Over the last few weeks, the State of Connecticut, represented by the Attorney General’s Office, took another step in its effort to undermine racial desegregation of schools in Connecticut. The key part of this recent step has been to attack the specific reduced-isolation goals in the Sheff v. O’Neill case’s stipulated agreement and order.
Under the Sheff agreement, school desegregation is accomplished through voluntary school choice programs (e.g. Open Choice, interdistrict magnet schools) and a controlled lottery to produce schools that have not more than 75% Black and Latino students. The idea is to carefully create racially diverse schools and to do this without explicitly taking individual students’ race into account in school assignment in order to avoid violating past U.S. Supreme Court decisions.
As WNPR reported, the State wanted to raise the percentage of Black and Latino students in a program (e.g. magnet school) to be considered desegregated, or in a “reduced isolation” setting. The Sheff plaintiffs fought back, asking the Court to put a stop to this plan.
In particular, the State wanted to change the desegregation goal to be 80% Black and Latino on the grounds that the previous goal of 75% was numerically unreasonable. As Dr. Bilal Sekou wrote in his blog, the State wanted to change the definition of a desegregated school from 7 out of 10 Black and Latino students in a school to 8 out of 10, This change would have the effect of further concentrating Black and Latino students in choice programs like interdistrict magnet schools rather than using these choice programs as way to reduce racial isolation.

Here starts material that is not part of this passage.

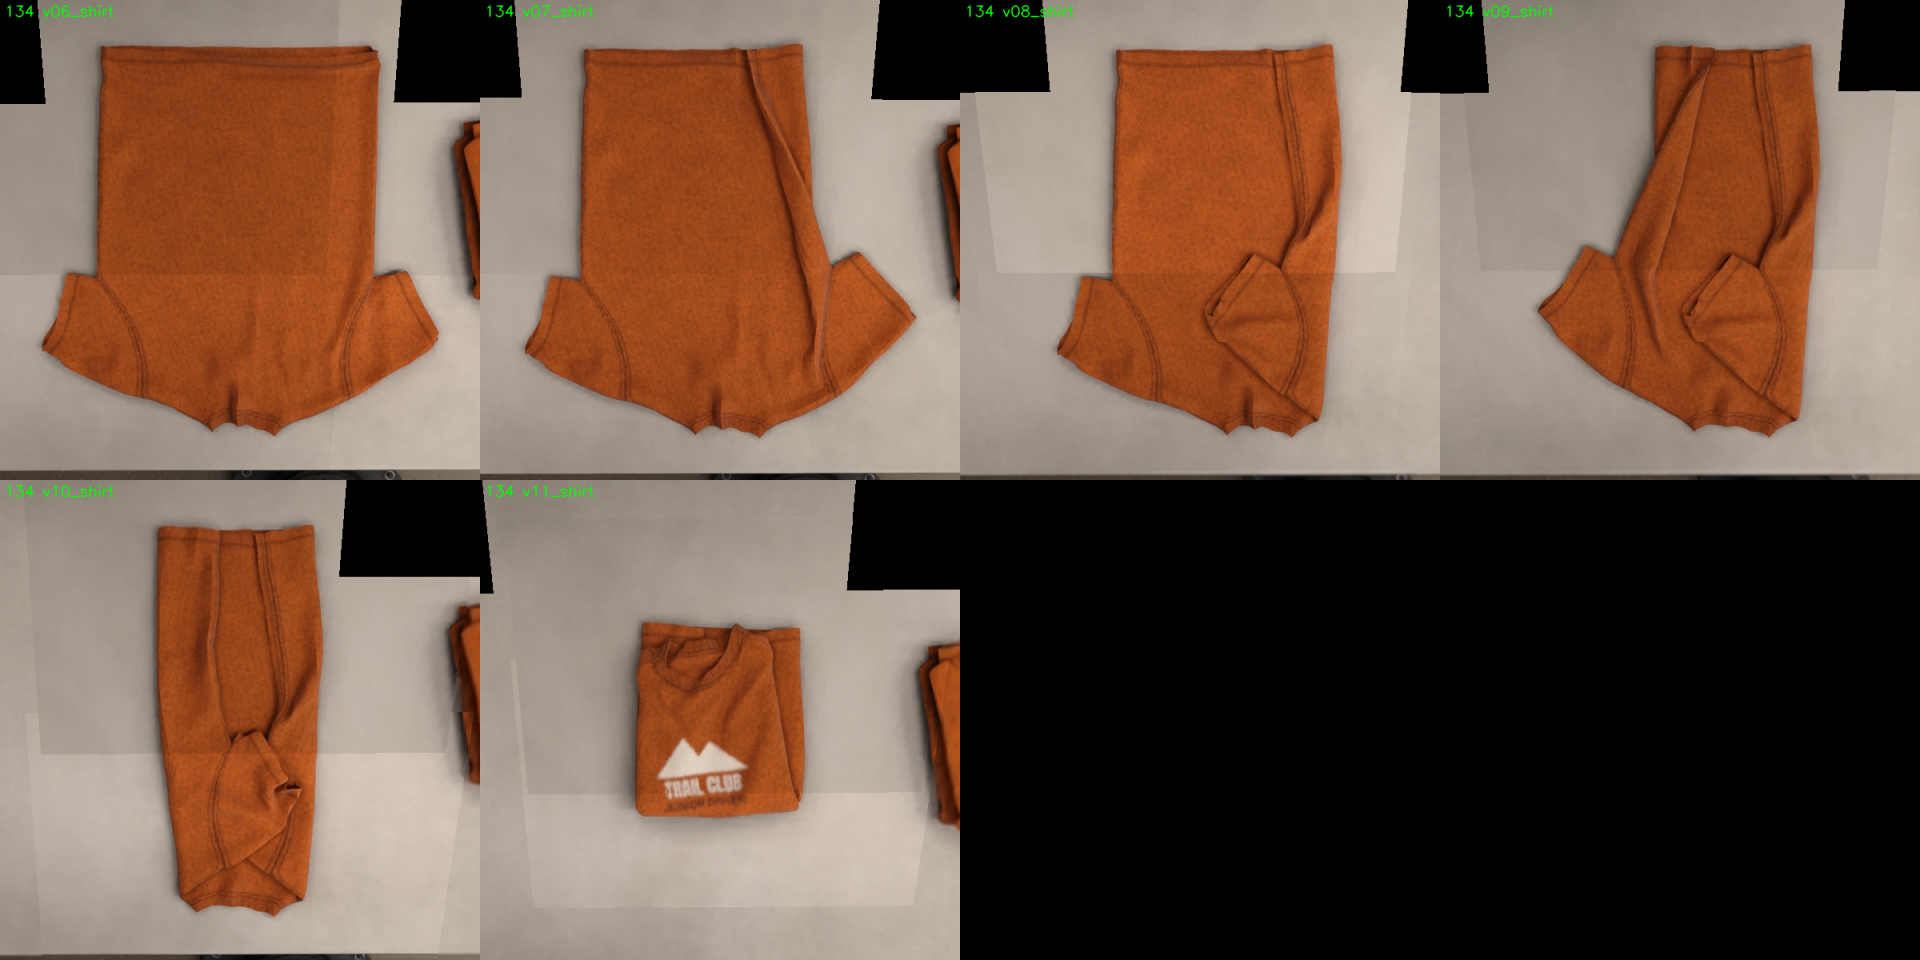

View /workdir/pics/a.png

As I mentioned in the WNPR piece above, the Governor and State increasingly favor interventions such as segregated charter schools and education funding reforms, rather than choice programs for the purpose of racial desegregation. Thus, the attack on desegregation programs and the Sheff case in particular. In its effort to undermine desegregation, the State has listed a number of complaints about desegregation that get close to being “dog-whistle” politics. (To learn about “dog-whistle” politics, read Ian Haney López’s, Dog Whistle Politics: How Coded Racial Appeals Have Reinvented Racism and Wrecked the Middle Class.)
But on June 16, the Court balked at the State’s argument for greater racial segregation of magnet schools that were designed to assist desegregation. The State’s attempt to turn back the clock on desegregation is over for now. Matt Kauffman at the Hartford Courant and Jacqueline Rabe Thomas at the CTMirror covered the story and Judge Berger’s ruling (check out the links for their coverage). Still, the episode raises key questions about the State’s effort to undermine desegregation that I hope to tackle over the next few weeks.